US-Israeli Start-Up Announces Reckless Solar Geoengineering Experiments from April 2026

WASHINGTON, DC, October 28, 2025 — US-Israeli start-up Stardust Solutions plans to begin outdoor experiments of a highly controversial solar geoengineering technology from April 2026, working towards potential deployment this decade, according to a Politico story published on October 24 and recent updates to Stardust’s website.

Solar geoengineering deployment is constrained by various norms and principles of international customary law and prohibited under a longstanding moratorium at the Convention on Biological Diversity [1], according to the Center for International Environmental Law (CIEL), which monitors geoengineering developments, including companies like Stardust.

Stardust also announced that it has raised $60 million in financing from a broad coalition of investors, ranging from Silicon Valley venture capitalists to the largest shareholder in luxury sports car manufacturer Ferrari and Italian football club Juventus, according to Politico. This is in addition to $15 million already raised from earlier investors, including controversial Israeli-Canadian venture capital firm AWZ, which has been accused of profiting from the ongoing genocide in Gaza and has a partnership with the Israeli Ministry of Defense’s Directorate of Defence Research and Development.

Solar geoengineering runs counter to a wide range of human rights obligations including the right to a clean, healthy and sustainable environment, the right to life, the rights of future generations, and the collective and inherent rights of Indigenous Peoples. A 2023 report of the Human Rights Council Advisory Committee warned that geoengineering could undermine the rights of billions of people. 

CIEL Geoengineering Campaign Manager Mary Church issued the following statement: 

“By planning outdoor solar geoengineering experiments as soon as April 2026, openly aiming to commercialize the technology, and raising the prospect of deployment this decade, Stardust and its investors are accelerating a reckless race that threatens to put humanity on a path of no return to perpetual dependency on this extreme technology. 

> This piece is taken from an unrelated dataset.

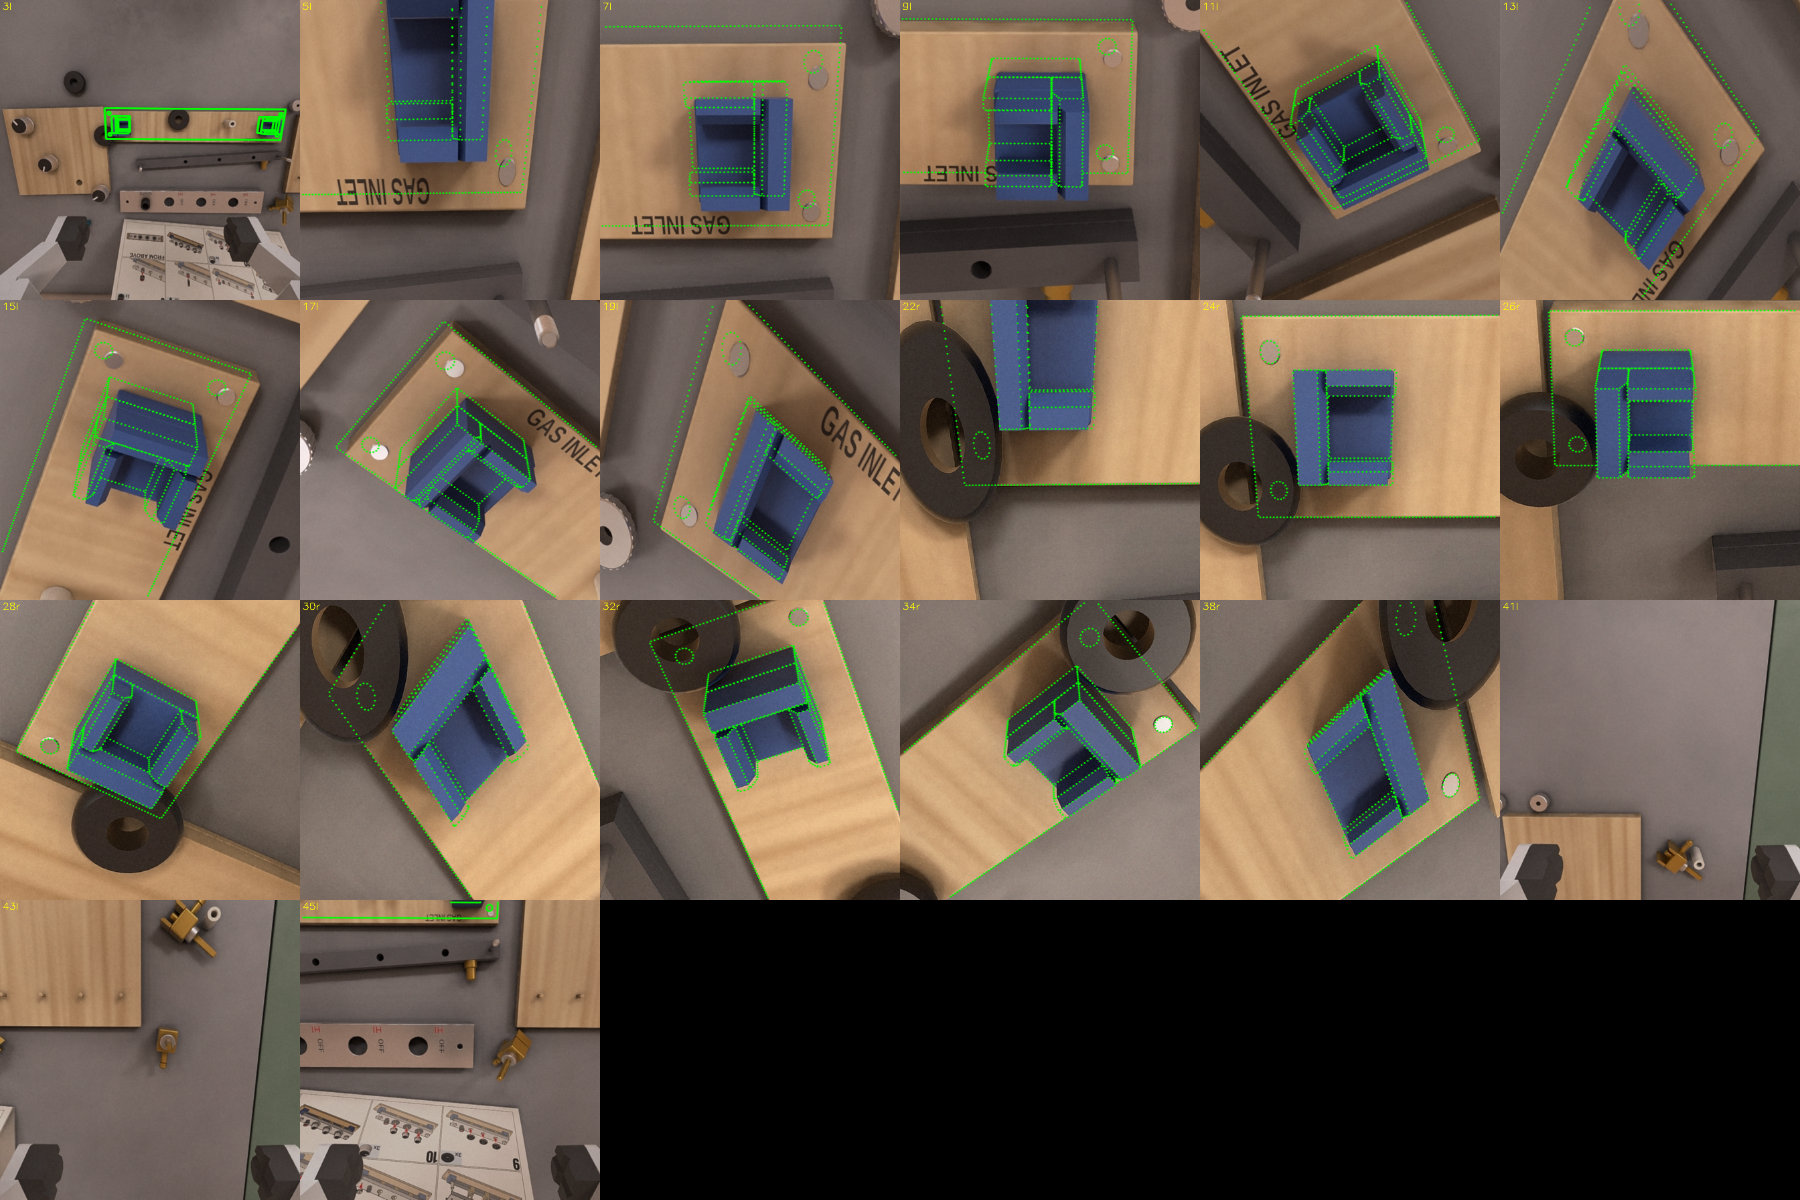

“Solar geoengineering is inherently unpredictable and risks further breaking an already broken climate system. With uneven global impacts predicted, deployment would create winners and losers, undermining the rights of billions of people and raising the central question of who gets to control the global thermostat. 

“Deployment scenarios for the kind of technology that Stardust is developing involve continuous dumping of particles in the atmosphere over hundreds of years, with any pause or stop bringing the risk of rapidly spiraling temperatures as a result of ‘termination shock’. Solar geoengineering deployment would be ungovernable in a fair and democratic way, and would likely be controlled by a handful of major powers and corporations. 

“Impossible to fully test for intended and unintended impacts without extended large-scale implementation, the line between testing and deployment is blurred, with small-scale experiments geared towards technology development and normalization.

“Stardust and its backers cannot be allowed to flout international law by developing and normalizing this extraordinarily dangerous technology. It’s time for a Non-Use Agreement to put solar geoengineering off the table for good, and refocus urgently on tackling the root causes of the climate crisis.”  

The news of Stardust’s activities comes amid growing political momentum for a Solar Geoengineering Non-Use Agreement. Countries across Africa, Europe, and the Pacific have signaled their support for a Solar Geoengineering Non-Use Agreement, an initiative already backed by almost 600 multidisciplinary academics and almost 2000 civil society organizations. African Environment Ministers reaffirmed and elaborated on their call for a Non-Use Agreement at the recent Twentieth Session of the African Ministerial Conference on the Environment (AMCEN-20), calling for a United Nations General Assembly resolution on the matter. 

Media Contact


Niccolò Sarno, CIEL Global Media Relations: [email protected]

Notes to Editors


[1] The Convention on Biological Diversity, which Israel is a party to, issued a series of decisions relating to geoengineering starting in 2008, including a de facto moratorium on all geoengineering in 2010 because of the implications for biodiversity. The moratorium has been repeatedly reaffirmed, by consensus, including at CBD COP16 in Colombia in November 2024, with Parties citing concern about the increase in outdoor solar and marine geoengineering experiments. While the moratorium has an exemption for small-scale research, in a controlled setting, projects with a commercial factor are effectively ruled out. Plans disclosed by Stardust so far appear not to meet the exemption criteria.